On the shore, Jaime comes across Euron. They fight, and Euron stabs him. Heavily wounded as he is, he manages to kill Euron — who then proclaims, as he dies, that he got him. “I’m the man who killed Jaime Lannister,” he says.
The Hound’s Revenge
Qyburn comes to Cersei and tells her the gates of the Red Keep have been breached. They go to another place to wait out the storm. Meanwhile, The Hound and Arya have gotten into the Red Keep, but The Hound tries to convince her to leave. He tells her he’s been after revenge all his life, and it didn’t work for him. If she comes with him, he says, she’ll die there. “Sandor,” she tells him as he walks away. “Thank you.”
The ceiling collapses on Qyburn and Cersei, and The Mountain protects them. They run right into The Hound, who sees his brother. Cersei and Qyburn try to command him to stay by her side, but he kills Qyburn by throwing him into a rock. Cersei walks past the defiant Mountain, and the brothers fight. The Mountain gains the upper hand over The Hound, and deals him certainly mortal wounds, throwing him from rock to rock. The Mountain presses his eyes into his skull just as he did Oberyn, but The Hound manages to stab his undead brother in the brain. He charges at The Mountain and they topple over the wall into the flames.

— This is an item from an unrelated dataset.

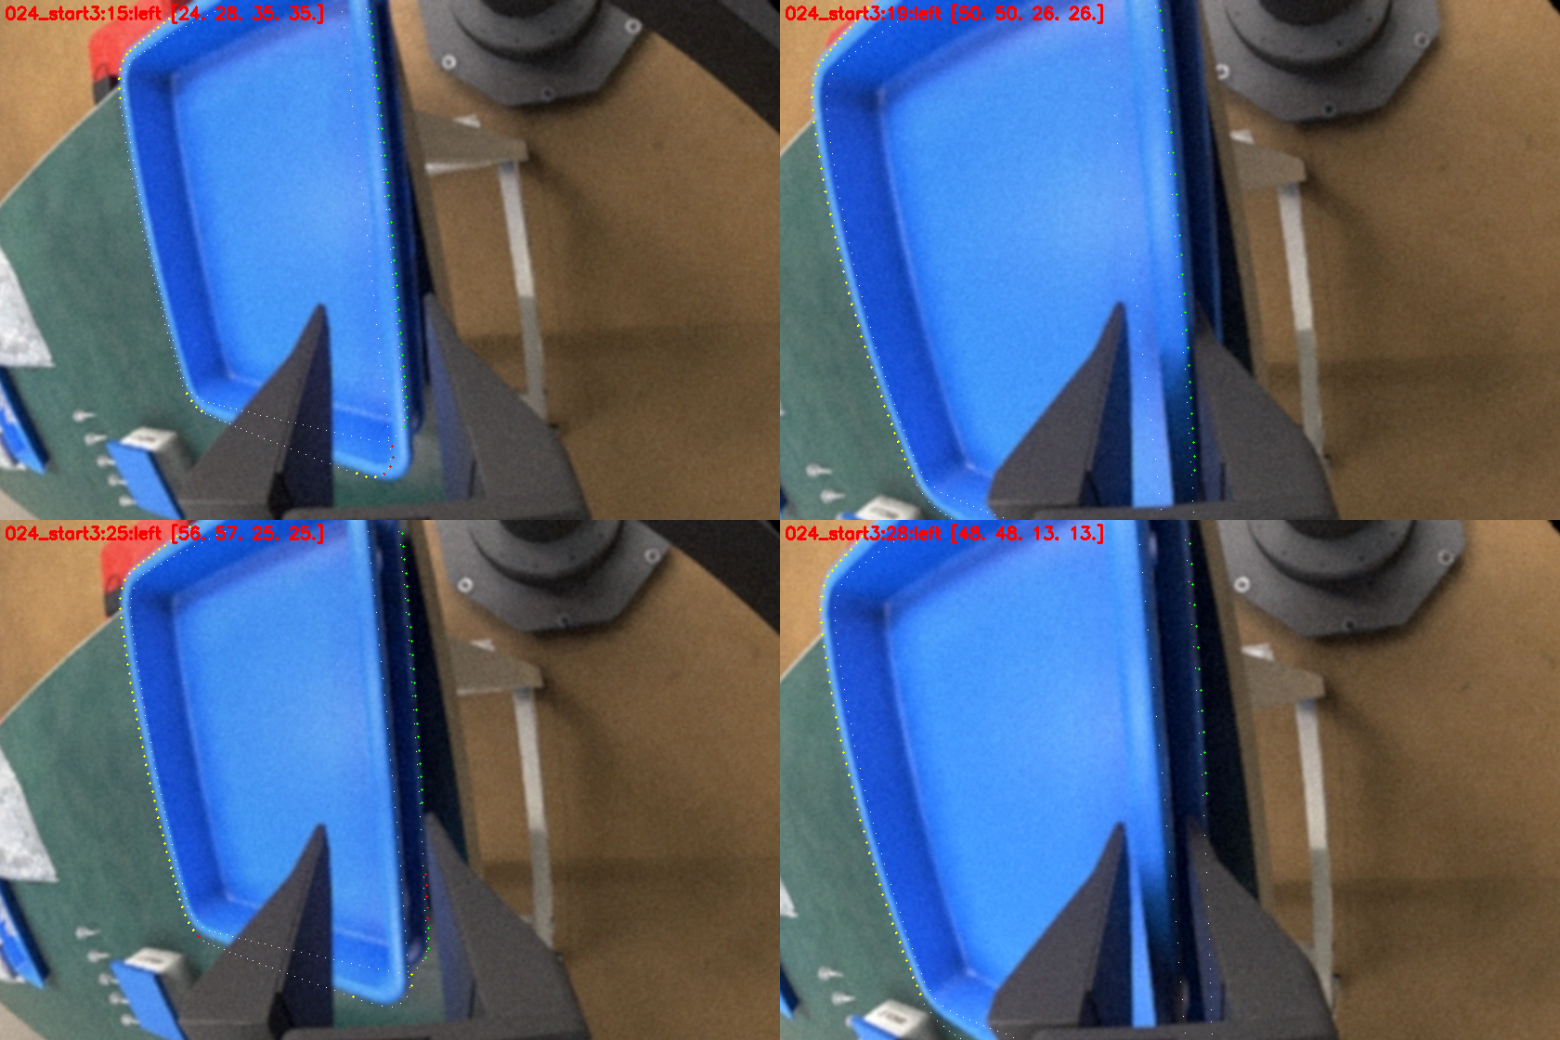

Cersei and Jaime are reunited on the map where he left her, and she cries in his arms. She notices he’s bleeding, and he says it’s just from his side. They leave together. They make it to the basement of The Red Keep, but the exits have been blocked by rubble. She starts to panic, but Jaime calms her. “Nothing else matters, but us,” he says. They hold each other as the basement collapses, killing them both.
Horse Ex Machina
Arya tries to flee the city, and she bears witness to the terror, gore and brutality unfolding on the streets. She’s caught up in a stampede of people, but one woman eventually helps her up. She survives the fall of the bell tower, and helps a group of people retreat, though she’s nearly killed in the attempt and doesn’t manage to save them. Out of nowhere, a horse appears. Arya gets on it and rides out of the city, and the episode ends.
- I went into this episode knowing Cersei would die, but I didn’t think it’d be such an odd, out-of-character ending. During the Battle of Blackwater Bay, Cersei was ready to drink poison — and poison Tommen! — rather than begging for her life or being captured by Stannis. Her being afraid is fine, but telling Jaime she didn’t want to die and she didn’t want her baby to die felt untrue to who she was. Thrones really didn’t give Lena Headey much to do this season, which is a shame.
- What happened to Jaime’s character arc? He really wasn’t traveling south to kill Cersei, then… he was traveling south to save her. Strange endings to the stories for all the Lannister siblings but Tyrion.
- Dany’s descent into Targaryen madness feels rushed. Throughout the series she has wanted to save innocents and not to be queen of the ashes, but that’s exactly how her story went this episode. As it stands now, it seems impossible for her to survive the series.